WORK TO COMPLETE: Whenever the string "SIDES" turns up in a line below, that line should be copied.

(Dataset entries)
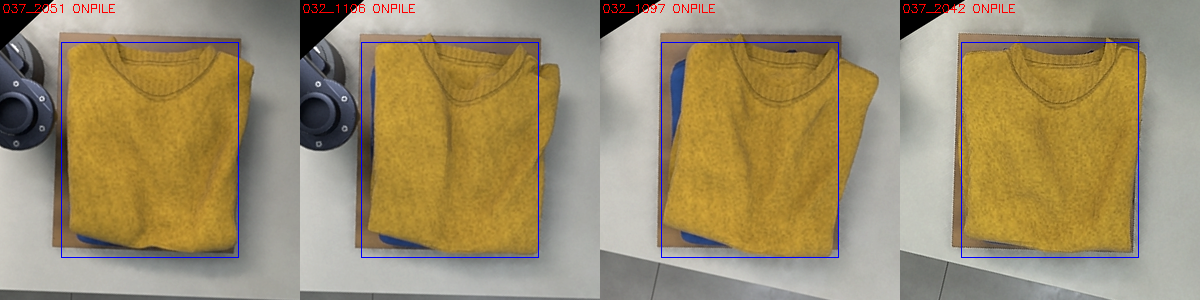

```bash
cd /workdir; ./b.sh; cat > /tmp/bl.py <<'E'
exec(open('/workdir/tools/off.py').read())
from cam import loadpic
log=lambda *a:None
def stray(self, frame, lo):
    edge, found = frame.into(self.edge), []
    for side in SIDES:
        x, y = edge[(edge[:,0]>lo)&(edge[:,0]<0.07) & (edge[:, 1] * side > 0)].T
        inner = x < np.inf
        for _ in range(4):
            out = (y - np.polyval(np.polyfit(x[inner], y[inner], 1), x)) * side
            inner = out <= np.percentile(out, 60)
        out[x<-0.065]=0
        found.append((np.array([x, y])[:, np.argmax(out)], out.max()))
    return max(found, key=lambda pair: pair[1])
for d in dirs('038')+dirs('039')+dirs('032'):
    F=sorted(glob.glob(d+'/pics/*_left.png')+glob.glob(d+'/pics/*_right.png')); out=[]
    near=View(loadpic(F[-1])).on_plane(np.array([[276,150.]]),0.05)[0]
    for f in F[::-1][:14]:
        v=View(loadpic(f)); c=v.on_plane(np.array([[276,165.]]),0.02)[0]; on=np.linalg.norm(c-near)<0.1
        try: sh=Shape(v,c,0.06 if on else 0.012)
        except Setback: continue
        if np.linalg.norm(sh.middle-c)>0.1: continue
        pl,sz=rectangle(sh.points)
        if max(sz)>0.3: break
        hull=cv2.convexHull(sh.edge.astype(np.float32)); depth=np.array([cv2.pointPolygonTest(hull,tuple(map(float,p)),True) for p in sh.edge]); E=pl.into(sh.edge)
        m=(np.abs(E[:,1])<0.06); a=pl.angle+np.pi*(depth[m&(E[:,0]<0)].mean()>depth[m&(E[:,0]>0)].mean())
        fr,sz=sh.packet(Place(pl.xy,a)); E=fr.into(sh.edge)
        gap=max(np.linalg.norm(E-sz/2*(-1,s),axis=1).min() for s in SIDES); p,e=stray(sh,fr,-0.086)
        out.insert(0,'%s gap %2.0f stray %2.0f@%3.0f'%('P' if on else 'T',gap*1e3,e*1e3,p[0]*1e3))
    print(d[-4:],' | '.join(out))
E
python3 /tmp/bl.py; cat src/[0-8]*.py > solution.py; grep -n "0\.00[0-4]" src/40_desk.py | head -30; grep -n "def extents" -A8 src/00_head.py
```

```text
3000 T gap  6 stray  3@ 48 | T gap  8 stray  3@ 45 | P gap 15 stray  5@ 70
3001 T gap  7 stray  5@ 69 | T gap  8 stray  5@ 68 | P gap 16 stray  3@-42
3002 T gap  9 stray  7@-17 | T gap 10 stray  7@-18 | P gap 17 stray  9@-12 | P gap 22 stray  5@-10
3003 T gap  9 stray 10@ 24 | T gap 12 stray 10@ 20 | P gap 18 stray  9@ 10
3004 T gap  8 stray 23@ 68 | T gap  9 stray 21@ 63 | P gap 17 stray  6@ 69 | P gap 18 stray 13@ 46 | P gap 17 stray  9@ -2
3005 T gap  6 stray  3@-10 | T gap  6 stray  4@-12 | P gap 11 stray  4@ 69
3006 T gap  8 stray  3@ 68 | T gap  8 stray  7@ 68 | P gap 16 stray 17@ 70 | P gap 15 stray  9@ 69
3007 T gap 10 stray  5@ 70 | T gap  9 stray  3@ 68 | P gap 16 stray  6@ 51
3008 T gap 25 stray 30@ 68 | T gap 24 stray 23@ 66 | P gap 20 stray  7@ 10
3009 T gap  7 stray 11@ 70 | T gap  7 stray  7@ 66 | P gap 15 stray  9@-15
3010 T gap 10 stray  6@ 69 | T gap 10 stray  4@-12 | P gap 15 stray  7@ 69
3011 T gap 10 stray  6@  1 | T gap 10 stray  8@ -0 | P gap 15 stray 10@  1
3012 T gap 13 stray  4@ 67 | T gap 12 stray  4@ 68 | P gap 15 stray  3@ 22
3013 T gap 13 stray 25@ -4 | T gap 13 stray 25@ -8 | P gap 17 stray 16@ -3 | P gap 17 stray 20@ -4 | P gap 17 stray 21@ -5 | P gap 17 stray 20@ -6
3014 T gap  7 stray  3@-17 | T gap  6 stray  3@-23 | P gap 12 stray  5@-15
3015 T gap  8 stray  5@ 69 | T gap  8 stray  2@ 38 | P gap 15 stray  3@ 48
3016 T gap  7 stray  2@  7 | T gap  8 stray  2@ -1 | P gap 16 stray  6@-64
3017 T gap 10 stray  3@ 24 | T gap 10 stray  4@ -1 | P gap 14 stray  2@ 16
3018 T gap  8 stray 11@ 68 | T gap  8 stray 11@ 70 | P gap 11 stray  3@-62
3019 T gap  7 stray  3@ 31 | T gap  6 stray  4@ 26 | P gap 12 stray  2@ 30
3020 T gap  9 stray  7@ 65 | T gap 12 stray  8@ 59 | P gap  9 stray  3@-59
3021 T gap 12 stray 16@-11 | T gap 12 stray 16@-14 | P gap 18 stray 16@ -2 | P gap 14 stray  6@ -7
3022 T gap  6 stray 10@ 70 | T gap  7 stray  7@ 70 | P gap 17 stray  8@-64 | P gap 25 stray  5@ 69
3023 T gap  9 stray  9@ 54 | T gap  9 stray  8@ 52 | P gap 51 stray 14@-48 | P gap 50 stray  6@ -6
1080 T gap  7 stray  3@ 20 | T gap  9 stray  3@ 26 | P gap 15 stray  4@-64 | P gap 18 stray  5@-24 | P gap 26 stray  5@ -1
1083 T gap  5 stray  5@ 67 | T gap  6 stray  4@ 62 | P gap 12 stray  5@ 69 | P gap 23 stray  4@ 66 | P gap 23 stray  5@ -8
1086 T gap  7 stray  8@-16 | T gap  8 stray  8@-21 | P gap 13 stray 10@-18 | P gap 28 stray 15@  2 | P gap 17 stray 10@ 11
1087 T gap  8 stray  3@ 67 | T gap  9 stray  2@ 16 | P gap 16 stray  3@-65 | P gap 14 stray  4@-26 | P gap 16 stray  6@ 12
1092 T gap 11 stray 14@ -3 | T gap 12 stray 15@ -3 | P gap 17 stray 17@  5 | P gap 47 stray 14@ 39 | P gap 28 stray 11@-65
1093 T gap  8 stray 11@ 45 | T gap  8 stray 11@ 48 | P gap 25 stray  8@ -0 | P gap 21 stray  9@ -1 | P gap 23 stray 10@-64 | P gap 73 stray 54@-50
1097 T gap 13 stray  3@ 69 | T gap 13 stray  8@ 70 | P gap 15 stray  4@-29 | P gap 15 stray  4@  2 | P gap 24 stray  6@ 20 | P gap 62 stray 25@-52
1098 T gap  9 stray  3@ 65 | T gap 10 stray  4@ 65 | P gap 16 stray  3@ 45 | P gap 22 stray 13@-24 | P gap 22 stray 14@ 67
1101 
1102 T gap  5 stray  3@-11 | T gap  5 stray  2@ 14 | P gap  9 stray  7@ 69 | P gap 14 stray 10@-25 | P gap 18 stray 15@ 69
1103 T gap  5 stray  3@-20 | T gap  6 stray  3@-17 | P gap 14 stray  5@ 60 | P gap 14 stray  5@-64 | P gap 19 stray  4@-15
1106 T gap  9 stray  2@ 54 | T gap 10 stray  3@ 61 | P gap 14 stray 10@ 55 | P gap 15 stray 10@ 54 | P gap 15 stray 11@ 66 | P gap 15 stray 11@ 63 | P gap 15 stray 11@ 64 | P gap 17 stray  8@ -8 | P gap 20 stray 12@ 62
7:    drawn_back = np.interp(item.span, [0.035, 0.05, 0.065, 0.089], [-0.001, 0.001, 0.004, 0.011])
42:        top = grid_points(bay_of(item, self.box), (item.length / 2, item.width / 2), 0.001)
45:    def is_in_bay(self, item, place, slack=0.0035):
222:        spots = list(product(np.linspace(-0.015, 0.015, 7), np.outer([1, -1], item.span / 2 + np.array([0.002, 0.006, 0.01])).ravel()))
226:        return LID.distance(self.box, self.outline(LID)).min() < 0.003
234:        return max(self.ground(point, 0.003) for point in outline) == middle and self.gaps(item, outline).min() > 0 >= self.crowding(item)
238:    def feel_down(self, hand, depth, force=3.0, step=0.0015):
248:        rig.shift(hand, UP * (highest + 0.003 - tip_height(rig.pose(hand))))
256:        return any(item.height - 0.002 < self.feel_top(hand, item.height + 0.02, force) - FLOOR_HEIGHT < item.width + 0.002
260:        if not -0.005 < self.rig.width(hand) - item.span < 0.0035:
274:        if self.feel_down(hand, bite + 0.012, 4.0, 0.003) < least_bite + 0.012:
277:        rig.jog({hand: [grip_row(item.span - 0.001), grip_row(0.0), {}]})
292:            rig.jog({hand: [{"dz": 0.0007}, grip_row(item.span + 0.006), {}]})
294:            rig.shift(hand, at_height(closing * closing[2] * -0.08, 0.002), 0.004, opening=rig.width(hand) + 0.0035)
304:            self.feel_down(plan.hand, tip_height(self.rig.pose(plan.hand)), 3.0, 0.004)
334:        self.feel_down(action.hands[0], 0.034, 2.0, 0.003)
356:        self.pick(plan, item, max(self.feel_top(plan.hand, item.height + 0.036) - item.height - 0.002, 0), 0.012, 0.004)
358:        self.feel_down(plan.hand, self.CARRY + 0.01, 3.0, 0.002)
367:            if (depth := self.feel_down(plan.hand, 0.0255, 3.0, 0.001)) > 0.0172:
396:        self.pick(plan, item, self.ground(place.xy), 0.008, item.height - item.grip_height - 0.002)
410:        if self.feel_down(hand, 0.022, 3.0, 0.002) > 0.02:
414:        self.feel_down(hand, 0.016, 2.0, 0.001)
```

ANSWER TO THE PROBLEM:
    for side in SIDES:
        gap=max(np.linalg.norm(E-sz/2*(-1,s),axis=1).min() for s in SIDES); p,e=stray(sh,fr,-0.086)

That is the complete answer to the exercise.